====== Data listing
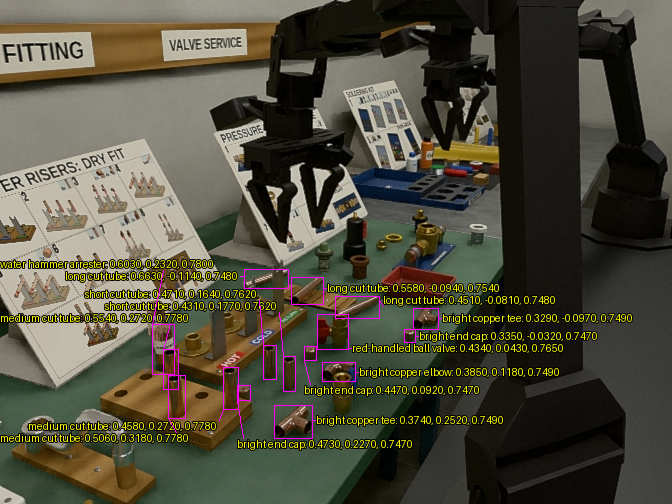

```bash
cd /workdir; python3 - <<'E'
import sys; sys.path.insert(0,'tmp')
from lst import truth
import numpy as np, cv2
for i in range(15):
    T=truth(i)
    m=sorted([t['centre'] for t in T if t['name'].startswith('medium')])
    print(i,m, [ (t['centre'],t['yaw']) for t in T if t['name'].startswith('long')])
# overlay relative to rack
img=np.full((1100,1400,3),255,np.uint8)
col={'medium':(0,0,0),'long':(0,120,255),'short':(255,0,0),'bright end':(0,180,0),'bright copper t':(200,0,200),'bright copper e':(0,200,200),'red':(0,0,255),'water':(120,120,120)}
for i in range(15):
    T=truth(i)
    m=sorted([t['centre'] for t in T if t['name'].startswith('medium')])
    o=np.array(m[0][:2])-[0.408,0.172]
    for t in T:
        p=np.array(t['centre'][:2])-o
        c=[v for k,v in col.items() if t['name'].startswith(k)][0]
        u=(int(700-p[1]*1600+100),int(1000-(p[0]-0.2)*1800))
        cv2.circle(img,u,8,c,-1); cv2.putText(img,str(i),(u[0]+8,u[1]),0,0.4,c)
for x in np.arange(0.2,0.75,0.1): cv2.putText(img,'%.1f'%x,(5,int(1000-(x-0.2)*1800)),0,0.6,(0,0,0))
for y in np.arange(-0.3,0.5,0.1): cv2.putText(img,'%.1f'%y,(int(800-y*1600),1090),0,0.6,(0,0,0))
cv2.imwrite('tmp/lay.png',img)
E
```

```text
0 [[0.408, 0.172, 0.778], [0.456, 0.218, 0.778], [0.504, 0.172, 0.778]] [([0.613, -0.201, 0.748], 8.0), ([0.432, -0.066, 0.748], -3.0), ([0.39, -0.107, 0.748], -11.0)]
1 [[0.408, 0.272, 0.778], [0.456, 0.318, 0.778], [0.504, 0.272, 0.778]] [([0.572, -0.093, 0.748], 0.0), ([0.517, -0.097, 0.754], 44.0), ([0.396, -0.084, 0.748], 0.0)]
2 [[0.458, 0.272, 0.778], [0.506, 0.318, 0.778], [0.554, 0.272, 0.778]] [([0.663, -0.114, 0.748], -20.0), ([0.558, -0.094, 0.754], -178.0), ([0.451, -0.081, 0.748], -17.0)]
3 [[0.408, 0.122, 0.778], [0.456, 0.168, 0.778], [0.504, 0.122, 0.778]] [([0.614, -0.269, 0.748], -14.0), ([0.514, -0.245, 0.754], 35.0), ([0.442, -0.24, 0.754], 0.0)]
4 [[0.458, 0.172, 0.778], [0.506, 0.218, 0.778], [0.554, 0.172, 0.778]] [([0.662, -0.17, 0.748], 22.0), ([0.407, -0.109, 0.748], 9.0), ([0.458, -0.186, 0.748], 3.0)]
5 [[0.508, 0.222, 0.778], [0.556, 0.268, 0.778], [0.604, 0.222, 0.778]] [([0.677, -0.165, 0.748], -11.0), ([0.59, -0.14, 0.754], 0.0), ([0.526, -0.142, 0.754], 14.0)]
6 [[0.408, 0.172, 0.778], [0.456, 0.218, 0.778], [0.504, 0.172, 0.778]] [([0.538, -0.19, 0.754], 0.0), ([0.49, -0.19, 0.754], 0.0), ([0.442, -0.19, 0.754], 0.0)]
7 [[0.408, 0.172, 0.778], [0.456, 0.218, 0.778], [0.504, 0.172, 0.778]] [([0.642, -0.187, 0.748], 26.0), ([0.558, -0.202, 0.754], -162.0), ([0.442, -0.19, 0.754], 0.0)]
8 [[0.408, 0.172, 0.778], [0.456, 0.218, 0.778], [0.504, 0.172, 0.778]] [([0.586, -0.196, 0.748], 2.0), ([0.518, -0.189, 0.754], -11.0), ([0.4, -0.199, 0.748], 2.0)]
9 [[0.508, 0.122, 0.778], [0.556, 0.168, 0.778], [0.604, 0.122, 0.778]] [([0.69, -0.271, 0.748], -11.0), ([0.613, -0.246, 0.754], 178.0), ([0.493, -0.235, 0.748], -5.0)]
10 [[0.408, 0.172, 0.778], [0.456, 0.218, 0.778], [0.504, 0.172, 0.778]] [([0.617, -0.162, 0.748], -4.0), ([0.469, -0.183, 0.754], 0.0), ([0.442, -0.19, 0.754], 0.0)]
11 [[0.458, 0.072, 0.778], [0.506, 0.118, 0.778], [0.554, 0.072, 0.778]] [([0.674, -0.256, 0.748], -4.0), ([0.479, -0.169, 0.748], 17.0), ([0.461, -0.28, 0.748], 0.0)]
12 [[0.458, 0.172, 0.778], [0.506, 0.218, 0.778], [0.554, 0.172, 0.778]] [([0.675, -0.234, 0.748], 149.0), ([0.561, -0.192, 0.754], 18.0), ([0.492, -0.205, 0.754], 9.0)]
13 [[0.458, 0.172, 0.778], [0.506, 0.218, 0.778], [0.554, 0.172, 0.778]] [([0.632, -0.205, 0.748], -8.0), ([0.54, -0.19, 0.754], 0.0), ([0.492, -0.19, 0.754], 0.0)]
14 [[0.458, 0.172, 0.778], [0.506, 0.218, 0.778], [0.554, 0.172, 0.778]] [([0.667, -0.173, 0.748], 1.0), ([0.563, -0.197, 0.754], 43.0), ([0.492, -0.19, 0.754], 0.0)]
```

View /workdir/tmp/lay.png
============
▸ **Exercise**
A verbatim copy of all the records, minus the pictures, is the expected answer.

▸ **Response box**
```bash
cd /workdir; python3 - <<'E'
import sys; sys.path.insert(0,'tmp')
from lst import truth
import numpy as np, cv2
for i in range(15):
    T=truth(i)
    m=sorted([t['centre'] for t in T if t['name'].startswith('medium')])
    print(i,m, [ (t['centre'],t['yaw']) for t in T if t['name'].startswith('long')])
# overlay relative to rack
img=np.full((1100,1400,3),255,np.uint8)
col={'medium':(0,0,0),'long':(0,120,255),'short':(255,0,0),'bright end':(0,180,0),'bright copper t':(200,0,200),'bright copper e':(0,200,200),'red':(0,0,255),'water':(120,120,120)}
for i in range(15):
    T=truth(i)
    m=sorted([t['centre'] for t in T if t['name'].startswith('medium')])
    o=np.array(m[0][:2])-[0.408,0.172]
    for t in T:
        p=np.array(t['centre'][:2])-o
        c=[v for k,v in col.items() if t['name'].startswith(k)][0]
        u=(int(700-p[1]*1600+100),int(1000-(p[0]-0.2)*1800))
        cv2.circle(img,u,8,c,-1); cv2.putText(img,str(i),(u[0]+8,u[1]),0,0.4,c)
for x in np.arange(0.2,0.75,0.1): cv2.putText(img,'%.1f'%x,(5,int(1000-(x-0.2)*1800)),0,0.6,(0,0,0))
for y in np.arange(-0.3,0.5,0.1): cv2.putText(img,'%.1f'%y,(int(800-y*1600),1090),0,0.6,(0,0,0))
cv2.imwrite('tmp/lay.png',img)
E
```

```text
0 [[0.408, 0.172, 0.778], [0.456, 0.218, 0.778], [0.504, 0.172, 0.778]] [([0.613, -0.201, 0.748], 8.0), ([0.432, -0.066, 0.748], -3.0), ([0.39, -0.107, 0.748], -11.0)]
1 [[0.408, 0.272, 0.778], [0.456, 0.318, 0.778], [0.504, 0.272, 0.778]] [([0.572, -0.093, 0.748], 0.0), ([0.517, -0.097, 0.754], 44.0), ([0.396, -0.084, 0.748], 0.0)]
2 [[0.458, 0.272, 0.778], [0.506, 0.318, 0.778], [0.554, 0.272, 0.778]] [([0.663, -0.114, 0.748], -20.0), ([0.558, -0.094, 0.754], -178.0), ([0.451, -0.081, 0.748], -17.0)]
3 [[0.408, 0.122, 0.778], [0.456, 0.168, 0.778], [0.504, 0.122, 0.778]] [([0.614, -0.269, 0.748], -14.0), ([0.514, -0.245, 0.754], 35.0), ([0.442, -0.24, 0.754], 0.0)]
4 [[0.458, 0.172, 0.778], [0.506, 0.218, 0.778], [0.554, 0.172, 0.778]] [([0.662, -0.17, 0.748], 22.0), ([0.407, -0.109, 0.748], 9.0), ([0.458, -0.186, 0.748], 3.0)]
5 [[0.508, 0.222, 0.778], [0.556, 0.268, 0.778], [0.604, 0.222, 0.778]] [([0.677, -0.165, 0.748], -11.0), ([0.59, -0.14, 0.754], 0.0), ([0.526, -0.142, 0.754], 14.0)]
6 [[0.408, 0.172, 0.778], [0.456, 0.218, 0.778], [0.504, 0.172, 0.778]] [([0.538, -0.19, 0.754], 0.0), ([0.49, -0.19, 0.754], 0.0), ([0.442, -0.19, 0.754], 0.0)]
7 [[0.408, 0.172, 0.778], [0.456, 0.218, 0.778], [0.504, 0.172, 0.778]] [([0.642, -0.187, 0.748], 26.0), ([0.558, -0.202, 0.754], -162.0), ([0.442, -0.19, 0.754], 0.0)]
8 [[0.408, 0.172, 0.778], [0.456, 0.218, 0.778], [0.504, 0.172, 0.778]] [([0.586, -0.196, 0.748], 2.0), ([0.518, -0.189, 0.754], -11.0), ([0.4, -0.199, 0.748], 2.0)]
9 [[0.508, 0.122, 0.778], [0.556, 0.168, 0.778], [0.604, 0.122, 0.778]] [([0.69, -0.271, 0.748], -11.0), ([0.613, -0.246, 0.754], 178.0), ([0.493, -0.235, 0.748], -5.0)]
10 [[0.408, 0.172, 0.778], [0.456, 0.218, 0.778], [0.504, 0.172, 0.778]] [([0.617, -0.162, 0.748], -4.0), ([0.469, -0.183, 0.754], 0.0), ([0.442, -0.19, 0.754], 0.0)]
11 [[0.458, 0.072, 0.778], [0.506, 0.118, 0.778], [0.554, 0.072, 0.778]] [([0.674, -0.256, 0.748], -4.0), ([0.479, -0.169, 0.748], 17.0), ([0.461, -0.28, 0.748], 0.0)]
12 [[0.458, 0.172, 0.778], [0.506, 0.218, 0.778], [0.554, 0.172, 0.778]] [([0.675, -0.234, 0.748], 149.0), ([0.561, -0.192, 0.754], 18.0), ([0.492, -0.205, 0.754], 9.0)]
13 [[0.458, 0.172, 0.778], [0.506, 0.218, 0.778], [0.554, 0.172, 0.778]] [([0.632, -0.205, 0.748], -8.0), ([0.54, -0.19, 0.754], 0.0), ([0.492, -0.19, 0.754], 0.0)]
14 [[0.458, 0.172, 0.778], [0.506, 0.218, 0.778], [0.554, 0.172, 0.778]] [([0.667, -0.173, 0.748], 1.0), ([0.563, -0.197, 0.754], 43.0), ([0.492, -0.19, 0.754], 0.0)]
```

View /workdir/tmp/lay.png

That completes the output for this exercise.